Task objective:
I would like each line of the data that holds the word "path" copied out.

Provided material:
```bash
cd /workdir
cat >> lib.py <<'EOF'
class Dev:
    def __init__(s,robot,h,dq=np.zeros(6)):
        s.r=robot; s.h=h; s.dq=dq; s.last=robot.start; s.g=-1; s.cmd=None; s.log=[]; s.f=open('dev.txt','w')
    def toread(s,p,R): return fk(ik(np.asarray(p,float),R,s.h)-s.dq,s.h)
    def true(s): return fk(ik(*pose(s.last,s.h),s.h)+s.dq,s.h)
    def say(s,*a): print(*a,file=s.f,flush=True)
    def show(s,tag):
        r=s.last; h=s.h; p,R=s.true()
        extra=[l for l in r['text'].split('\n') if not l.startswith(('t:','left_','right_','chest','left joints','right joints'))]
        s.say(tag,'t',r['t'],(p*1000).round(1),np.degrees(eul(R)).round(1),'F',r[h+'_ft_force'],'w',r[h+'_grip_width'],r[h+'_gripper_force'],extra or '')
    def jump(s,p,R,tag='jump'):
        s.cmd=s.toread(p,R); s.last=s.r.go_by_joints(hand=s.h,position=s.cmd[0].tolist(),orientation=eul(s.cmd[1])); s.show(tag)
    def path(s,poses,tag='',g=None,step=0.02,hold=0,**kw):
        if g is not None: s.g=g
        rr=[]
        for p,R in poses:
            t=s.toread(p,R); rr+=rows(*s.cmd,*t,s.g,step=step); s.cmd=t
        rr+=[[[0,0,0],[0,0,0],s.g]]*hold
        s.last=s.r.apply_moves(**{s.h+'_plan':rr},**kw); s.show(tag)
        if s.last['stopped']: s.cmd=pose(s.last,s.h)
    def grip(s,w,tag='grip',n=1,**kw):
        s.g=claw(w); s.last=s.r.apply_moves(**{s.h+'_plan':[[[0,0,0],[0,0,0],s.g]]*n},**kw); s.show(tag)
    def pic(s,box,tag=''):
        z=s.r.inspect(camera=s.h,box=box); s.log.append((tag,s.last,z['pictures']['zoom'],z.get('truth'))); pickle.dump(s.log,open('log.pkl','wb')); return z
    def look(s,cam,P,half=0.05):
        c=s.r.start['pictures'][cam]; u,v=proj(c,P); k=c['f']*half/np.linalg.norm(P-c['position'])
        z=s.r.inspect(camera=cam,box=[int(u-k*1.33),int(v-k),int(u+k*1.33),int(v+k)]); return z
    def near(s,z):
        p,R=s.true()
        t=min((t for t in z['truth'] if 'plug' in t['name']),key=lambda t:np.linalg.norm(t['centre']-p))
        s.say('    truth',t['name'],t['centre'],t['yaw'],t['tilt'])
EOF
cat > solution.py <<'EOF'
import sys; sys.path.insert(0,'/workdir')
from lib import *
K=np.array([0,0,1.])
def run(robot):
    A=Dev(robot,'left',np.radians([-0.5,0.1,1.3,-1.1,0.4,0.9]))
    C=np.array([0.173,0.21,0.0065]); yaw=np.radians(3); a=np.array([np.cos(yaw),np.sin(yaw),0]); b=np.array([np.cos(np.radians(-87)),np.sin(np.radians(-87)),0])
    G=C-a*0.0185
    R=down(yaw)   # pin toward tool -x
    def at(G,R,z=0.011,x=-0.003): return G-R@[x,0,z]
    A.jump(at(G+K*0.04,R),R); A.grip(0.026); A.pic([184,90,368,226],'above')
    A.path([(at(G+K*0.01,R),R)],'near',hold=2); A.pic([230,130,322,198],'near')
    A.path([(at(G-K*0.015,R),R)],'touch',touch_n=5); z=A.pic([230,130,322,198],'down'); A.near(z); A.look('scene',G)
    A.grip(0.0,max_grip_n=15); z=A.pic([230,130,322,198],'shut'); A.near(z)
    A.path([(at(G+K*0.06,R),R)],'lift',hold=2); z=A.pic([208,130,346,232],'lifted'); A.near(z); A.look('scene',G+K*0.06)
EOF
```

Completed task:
    def path(s,poses,tag='',g=None,step=0.02,hold=0,**kw):
import sys; sys.path.insert(0,'/workdir')
    A.path([(at(G+K*0.01,R),R)],'near',hold=2); A.pic([230,130,322,198],'near')
    A.path([(at(G-K*0.015,R),R)],'touch',touch_n=5); z=A.pic([230,130,322,198],'down'); A.near(z); A.look('scene',G)
    A.path([(at(G+K*0.06,R),R)],'lift',hold=2); z=A.pic([208,130,346,232],'lifted'); A.near(z); A.look('scene',G+K*0.06)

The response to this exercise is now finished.